Reported Quality of Serivce from Young Adult Consumers

Sponsored by: ELIZABETH HAMMER (
Abstract Many forms of stereotypes exist. Stereotypes influence the way people experience and perceive the world around them, including the people they interact with from day to day. This research study focuses on the intricate role stereotypes play in the lives of young adult consumers. The majority of literature today focuses on young adult’s opinions of older adults; however, literature concerning stereotypes in the work place is abundant. We were able to use this research to uncover stereotypes that exist against young adults in the workplace. Participants included students and faculty from Loyola University of New Orleans. Of these participants there were 64% Caucasian, 12% African American, 16% Hispanic, and 4% Asian. We measured four variables in this research study: age, personal treatment, the belief that service/sales workers treat older people better, and nonverbal treatment. We assumed that the quality of service one receives is determined by the age of the consumer. We hypothesized that there would be an apparent difference in the quality of service towards adults versus young adults from service/sales workers. We did not find any significant results that support our hypothesis. However, we did find that the participants who reported better personal treatment were more likely to believe that service/sales workers treat older people better. Our results also revealed that participants who reported that they received better personal treatment also believed that body language and appearance matter. The study could have been improved had we utilized credible surveys (not created our own), and had more time to carry out the research.
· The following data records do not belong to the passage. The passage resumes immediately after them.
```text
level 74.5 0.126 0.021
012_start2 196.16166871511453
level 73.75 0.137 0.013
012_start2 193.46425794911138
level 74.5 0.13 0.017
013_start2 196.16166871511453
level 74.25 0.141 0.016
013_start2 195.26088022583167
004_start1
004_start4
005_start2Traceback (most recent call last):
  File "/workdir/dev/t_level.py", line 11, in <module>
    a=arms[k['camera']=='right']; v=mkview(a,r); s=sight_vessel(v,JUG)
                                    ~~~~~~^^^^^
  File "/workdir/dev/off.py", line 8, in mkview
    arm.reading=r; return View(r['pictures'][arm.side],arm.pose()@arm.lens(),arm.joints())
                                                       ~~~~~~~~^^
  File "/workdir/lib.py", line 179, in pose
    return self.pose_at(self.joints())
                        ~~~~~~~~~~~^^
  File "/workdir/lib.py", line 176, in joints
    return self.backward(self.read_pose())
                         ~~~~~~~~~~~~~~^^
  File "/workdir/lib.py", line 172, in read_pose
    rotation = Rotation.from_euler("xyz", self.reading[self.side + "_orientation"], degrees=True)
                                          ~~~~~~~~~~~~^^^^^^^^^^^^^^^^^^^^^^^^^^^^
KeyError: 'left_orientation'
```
Research on this topic could be a helpful factor improving awareness of the stereotypes that exist against young adult consumers. Thus, reducing stereotypes that work against the development of the young adult consumer.

Reported Quality of Service from Young Adult Consumers

Stereotypes held against young adults need to be recognized. Negative stereotypes that exist against young adults can create obstacles for young adults that may influence their development. These obstacles interfere in the work place, social atmospheres, educational opportunities, and possibly as consumers. The only way to overcome such detrimental obstacles is to compare reported experiences of both young adults and adults in a common situation. By doing so we are able to find if there is truly a significance difference between the young adults and adults in the quality of service that they report.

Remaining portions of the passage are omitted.